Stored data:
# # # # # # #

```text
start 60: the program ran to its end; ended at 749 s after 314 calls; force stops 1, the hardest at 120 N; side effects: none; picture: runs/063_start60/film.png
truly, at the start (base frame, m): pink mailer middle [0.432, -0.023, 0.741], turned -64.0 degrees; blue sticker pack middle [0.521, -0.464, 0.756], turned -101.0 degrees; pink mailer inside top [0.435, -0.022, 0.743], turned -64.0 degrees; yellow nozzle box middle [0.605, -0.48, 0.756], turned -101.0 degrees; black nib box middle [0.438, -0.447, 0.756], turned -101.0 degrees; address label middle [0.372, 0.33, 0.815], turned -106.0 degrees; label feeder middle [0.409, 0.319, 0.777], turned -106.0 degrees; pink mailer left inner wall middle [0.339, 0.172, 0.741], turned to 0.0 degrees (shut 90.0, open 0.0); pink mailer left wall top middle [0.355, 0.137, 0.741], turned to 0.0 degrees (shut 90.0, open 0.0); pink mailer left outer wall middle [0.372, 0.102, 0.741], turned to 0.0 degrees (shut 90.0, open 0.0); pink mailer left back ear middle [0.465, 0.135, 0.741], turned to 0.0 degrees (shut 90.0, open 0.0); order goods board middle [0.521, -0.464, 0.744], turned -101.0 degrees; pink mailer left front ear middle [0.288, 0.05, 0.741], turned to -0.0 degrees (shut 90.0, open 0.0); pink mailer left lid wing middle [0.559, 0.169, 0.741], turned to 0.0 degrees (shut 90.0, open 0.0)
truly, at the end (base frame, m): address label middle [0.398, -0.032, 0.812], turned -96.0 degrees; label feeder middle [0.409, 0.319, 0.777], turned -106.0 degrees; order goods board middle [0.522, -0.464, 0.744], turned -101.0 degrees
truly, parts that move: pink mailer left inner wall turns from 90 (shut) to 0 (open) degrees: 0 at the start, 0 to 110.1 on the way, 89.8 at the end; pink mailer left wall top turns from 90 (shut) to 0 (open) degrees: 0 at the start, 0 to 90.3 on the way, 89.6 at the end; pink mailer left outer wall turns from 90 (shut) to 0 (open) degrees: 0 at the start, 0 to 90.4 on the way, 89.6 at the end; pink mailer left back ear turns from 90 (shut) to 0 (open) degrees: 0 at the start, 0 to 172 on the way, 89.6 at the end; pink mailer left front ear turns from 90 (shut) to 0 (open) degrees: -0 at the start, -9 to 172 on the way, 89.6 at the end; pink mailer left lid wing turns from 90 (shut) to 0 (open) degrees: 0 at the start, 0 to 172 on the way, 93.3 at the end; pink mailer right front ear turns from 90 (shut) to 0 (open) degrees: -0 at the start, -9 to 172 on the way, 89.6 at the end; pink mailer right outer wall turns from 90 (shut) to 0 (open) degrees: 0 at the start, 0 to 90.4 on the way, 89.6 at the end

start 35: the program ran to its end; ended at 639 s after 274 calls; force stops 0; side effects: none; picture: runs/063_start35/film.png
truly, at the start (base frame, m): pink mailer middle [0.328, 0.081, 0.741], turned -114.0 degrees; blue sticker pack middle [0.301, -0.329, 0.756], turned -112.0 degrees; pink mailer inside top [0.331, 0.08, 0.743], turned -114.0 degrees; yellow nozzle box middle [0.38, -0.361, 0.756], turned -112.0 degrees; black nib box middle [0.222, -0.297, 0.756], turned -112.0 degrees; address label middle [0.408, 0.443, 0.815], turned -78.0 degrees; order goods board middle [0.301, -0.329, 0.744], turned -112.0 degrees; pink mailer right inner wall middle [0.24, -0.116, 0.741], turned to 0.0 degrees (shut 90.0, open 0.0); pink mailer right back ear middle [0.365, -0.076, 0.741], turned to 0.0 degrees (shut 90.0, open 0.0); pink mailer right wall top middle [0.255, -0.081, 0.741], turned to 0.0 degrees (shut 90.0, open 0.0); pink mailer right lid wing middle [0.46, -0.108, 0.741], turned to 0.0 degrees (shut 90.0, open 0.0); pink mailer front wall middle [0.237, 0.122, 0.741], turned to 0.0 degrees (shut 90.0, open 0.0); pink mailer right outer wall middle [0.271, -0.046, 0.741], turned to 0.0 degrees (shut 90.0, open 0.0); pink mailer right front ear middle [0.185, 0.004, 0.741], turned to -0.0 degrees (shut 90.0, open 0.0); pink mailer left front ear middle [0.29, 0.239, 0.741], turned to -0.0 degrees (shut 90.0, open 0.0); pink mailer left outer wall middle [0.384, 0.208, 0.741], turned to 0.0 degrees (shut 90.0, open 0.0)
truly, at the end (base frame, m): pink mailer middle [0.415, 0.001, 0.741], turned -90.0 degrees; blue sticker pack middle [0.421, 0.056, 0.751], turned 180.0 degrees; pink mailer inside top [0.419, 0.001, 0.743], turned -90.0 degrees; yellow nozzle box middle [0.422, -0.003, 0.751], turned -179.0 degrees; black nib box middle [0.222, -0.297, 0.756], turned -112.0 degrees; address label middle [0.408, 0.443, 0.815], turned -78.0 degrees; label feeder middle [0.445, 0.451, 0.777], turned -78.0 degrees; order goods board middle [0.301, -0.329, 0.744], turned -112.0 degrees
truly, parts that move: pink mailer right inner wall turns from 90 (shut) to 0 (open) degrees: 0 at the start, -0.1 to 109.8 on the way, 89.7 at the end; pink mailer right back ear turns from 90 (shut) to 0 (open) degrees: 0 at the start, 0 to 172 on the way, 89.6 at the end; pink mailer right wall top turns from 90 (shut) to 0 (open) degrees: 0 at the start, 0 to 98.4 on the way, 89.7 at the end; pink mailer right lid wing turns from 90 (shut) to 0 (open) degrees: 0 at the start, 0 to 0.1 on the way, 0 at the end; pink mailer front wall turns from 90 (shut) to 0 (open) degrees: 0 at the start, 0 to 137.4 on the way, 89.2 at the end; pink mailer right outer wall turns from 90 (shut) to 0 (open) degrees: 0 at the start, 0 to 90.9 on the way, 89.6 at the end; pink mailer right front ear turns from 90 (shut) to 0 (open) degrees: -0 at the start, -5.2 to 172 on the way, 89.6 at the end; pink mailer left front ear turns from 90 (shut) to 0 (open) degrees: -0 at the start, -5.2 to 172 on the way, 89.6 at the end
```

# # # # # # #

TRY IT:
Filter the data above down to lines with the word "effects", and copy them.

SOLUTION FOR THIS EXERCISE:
start 60: the program ran to its end; ended at 749 s after 314 calls; force stops 1, the hardest at 120 N; side effects: none; picture: runs/063_start60/film.png
start 35: the program ran to its end; ended at 639 s after 274 calls; force stops 0; side effects: none; picture: runs/063_start35/film.png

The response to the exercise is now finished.